一方の西軍は1万5千。続々と丹後国内に侵入し、田辺城を包囲。7月22日には攻撃が始まりました。

細川軍は幽斎の指揮の下、寡兵ながらよく戦いました。

当代随一の文化人であった幽斎は交友関係も広く、包囲軍の中には彼を師と仰ぐ人物も少なくありませんでした。そのため攻撃側が手心を加えたという説もあります。

しかし圧倒的な兵力差は如何ともしがたく、このままでは落城は必至ということは誰の目にも明らかでした。

降伏という選択肢

そんな状況下で、降伏するという選択肢はなかったのでしょうか?

幽斎が選択肢として考えなかったとは思えませんし、西軍からも何らかの形で降伏勧告はなされていたでしょう。

しかし、それを選ぶことはできませんでした。降伏すれば、これまで積み上げてきたすべてを失うことが明白だったからです。実は西軍が丹後に侵入する少し前、大阪では一人の女性が命を落としていました。
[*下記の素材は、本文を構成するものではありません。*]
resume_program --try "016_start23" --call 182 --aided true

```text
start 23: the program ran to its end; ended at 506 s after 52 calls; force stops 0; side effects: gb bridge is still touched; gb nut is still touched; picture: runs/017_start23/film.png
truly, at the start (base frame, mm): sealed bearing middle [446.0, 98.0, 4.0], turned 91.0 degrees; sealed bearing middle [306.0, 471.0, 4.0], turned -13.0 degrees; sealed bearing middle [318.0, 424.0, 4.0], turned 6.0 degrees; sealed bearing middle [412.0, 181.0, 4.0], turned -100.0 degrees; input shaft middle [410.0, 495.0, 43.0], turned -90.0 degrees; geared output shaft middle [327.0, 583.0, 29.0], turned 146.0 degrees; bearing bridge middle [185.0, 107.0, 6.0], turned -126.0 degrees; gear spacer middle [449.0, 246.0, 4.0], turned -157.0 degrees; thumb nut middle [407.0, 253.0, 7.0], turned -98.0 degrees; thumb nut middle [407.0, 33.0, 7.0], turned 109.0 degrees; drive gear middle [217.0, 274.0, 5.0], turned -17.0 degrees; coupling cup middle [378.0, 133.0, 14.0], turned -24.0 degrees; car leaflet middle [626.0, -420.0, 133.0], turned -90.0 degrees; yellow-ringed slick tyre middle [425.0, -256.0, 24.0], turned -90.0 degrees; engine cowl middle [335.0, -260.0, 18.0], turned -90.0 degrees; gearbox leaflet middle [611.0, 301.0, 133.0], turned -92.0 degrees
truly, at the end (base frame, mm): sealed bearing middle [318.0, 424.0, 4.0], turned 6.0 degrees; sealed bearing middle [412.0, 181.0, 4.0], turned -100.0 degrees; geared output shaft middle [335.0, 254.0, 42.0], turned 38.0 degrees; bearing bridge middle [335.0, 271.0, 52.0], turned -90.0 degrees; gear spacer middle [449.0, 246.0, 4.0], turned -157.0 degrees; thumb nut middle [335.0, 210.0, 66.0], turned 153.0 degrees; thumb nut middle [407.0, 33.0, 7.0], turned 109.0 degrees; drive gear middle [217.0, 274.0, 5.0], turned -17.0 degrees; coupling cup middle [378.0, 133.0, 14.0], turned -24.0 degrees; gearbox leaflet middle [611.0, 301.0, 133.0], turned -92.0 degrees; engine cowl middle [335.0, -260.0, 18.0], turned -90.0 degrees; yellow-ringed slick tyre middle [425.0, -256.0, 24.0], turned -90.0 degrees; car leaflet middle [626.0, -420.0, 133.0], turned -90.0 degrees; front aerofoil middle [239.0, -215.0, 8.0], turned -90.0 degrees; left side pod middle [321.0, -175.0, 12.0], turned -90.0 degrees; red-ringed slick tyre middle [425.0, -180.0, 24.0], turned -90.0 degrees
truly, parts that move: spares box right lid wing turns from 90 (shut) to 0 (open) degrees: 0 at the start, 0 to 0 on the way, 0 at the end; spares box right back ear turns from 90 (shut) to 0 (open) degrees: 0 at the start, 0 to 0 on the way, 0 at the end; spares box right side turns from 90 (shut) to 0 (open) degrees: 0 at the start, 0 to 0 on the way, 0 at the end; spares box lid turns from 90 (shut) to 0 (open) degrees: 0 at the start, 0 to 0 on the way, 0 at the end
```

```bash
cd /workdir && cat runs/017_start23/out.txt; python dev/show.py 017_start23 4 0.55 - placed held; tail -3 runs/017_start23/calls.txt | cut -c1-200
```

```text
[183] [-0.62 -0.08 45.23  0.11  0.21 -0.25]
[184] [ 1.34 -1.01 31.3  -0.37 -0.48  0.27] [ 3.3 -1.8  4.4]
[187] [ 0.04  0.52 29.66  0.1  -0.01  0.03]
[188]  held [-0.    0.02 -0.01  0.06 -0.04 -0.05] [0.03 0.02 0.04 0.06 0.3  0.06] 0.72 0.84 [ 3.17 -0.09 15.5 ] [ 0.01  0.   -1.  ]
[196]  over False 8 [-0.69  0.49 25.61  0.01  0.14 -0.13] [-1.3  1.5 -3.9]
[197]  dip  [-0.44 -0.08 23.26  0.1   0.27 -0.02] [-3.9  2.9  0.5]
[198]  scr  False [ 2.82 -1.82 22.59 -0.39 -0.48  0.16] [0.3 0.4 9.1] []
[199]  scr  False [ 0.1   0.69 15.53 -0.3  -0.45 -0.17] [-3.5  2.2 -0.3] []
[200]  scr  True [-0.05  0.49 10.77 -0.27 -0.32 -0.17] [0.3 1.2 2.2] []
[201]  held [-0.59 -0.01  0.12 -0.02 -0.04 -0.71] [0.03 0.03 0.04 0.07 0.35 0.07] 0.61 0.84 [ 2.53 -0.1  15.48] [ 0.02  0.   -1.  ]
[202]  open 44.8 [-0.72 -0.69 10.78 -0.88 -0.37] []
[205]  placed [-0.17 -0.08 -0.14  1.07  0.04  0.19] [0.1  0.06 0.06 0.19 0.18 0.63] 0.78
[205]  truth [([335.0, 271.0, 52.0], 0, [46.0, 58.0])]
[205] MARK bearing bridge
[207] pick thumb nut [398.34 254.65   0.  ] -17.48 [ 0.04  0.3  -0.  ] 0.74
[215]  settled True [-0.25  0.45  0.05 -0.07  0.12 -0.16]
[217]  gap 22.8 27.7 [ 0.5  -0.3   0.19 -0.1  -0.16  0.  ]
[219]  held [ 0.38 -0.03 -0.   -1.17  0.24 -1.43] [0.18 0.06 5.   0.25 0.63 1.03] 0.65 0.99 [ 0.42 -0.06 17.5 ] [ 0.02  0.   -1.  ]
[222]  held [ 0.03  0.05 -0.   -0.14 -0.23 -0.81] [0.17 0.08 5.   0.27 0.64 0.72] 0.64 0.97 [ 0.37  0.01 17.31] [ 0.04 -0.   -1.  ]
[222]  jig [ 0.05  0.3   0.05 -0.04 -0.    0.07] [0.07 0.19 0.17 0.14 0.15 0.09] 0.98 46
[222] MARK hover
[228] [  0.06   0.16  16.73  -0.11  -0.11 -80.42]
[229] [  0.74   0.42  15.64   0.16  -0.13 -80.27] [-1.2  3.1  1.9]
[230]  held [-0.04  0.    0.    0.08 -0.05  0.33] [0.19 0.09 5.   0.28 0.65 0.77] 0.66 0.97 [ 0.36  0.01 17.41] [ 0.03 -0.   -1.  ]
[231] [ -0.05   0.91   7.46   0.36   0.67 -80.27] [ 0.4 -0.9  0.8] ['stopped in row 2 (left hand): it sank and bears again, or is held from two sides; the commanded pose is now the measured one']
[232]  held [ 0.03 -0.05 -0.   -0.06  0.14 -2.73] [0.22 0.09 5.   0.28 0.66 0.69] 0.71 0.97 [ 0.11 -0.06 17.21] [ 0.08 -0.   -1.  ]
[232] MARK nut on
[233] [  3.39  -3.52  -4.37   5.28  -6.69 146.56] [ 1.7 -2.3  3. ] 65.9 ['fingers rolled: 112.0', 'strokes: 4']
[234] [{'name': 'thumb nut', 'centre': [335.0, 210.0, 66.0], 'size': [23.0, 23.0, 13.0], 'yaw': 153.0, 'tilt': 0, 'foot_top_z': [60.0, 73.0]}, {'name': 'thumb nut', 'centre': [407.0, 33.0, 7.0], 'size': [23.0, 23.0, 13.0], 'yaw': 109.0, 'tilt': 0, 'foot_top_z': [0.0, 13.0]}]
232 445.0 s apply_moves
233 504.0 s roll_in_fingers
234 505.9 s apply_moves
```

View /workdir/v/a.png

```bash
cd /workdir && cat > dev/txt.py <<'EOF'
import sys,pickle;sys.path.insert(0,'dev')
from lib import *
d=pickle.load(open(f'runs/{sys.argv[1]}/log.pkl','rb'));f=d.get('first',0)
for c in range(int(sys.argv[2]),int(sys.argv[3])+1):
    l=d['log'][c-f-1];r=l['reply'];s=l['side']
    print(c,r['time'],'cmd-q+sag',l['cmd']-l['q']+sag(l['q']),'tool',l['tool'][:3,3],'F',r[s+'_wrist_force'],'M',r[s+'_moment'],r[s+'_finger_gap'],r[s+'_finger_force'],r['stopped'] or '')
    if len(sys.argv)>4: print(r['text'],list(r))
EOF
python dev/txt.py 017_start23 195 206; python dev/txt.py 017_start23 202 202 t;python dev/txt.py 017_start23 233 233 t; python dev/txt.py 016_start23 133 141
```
彼女の名はたま。洗礼名のガラシャで知られる、忠興の正室でした。

挙兵した石田三成は、大阪にいたガラシャを人質に取ろうとしました。
忠興は愛妻家(しかもちょっと度を過ぎるくらいの)として知られていたので、成功していれば忠興と細川家の面々には大きなプレッシャーとなったことでしょう。

が、その目論見は外れます。

ガラシャは人質に取られるくらいならと、自ら死を選んでしまったのです。ガラシャ自身の意思ではなく、忠興の指示(妻を他の男に取られるくらいなら殺す)だったという説もあります。

 

どちらが真相だったにせよ

「細川家当主の妻が、人質になることを拒んで命を落とした」

という事実に間違いはありません。そしてガラシャが死んだ以上

「細川家の先代当主が、命を惜しんで降伏した」

などとなっては、これまで積み重ねてきた名声のすべてを失い、社会的には死んだも同然になってしまいます。

あるいはそうした打算を抜きに、不幸な死を遂げた嫁への義理立てという側面もあったのかもしれません。

いずれにせよこの状況下では徹底抗戦以外の選択肢はなく、兵力差が圧倒的な以上、死は免れない。できるのは死に方を選ぶことだけ……となるはずでした。他の武将であれば。

しかし、細川幽斎だけは違ったのです。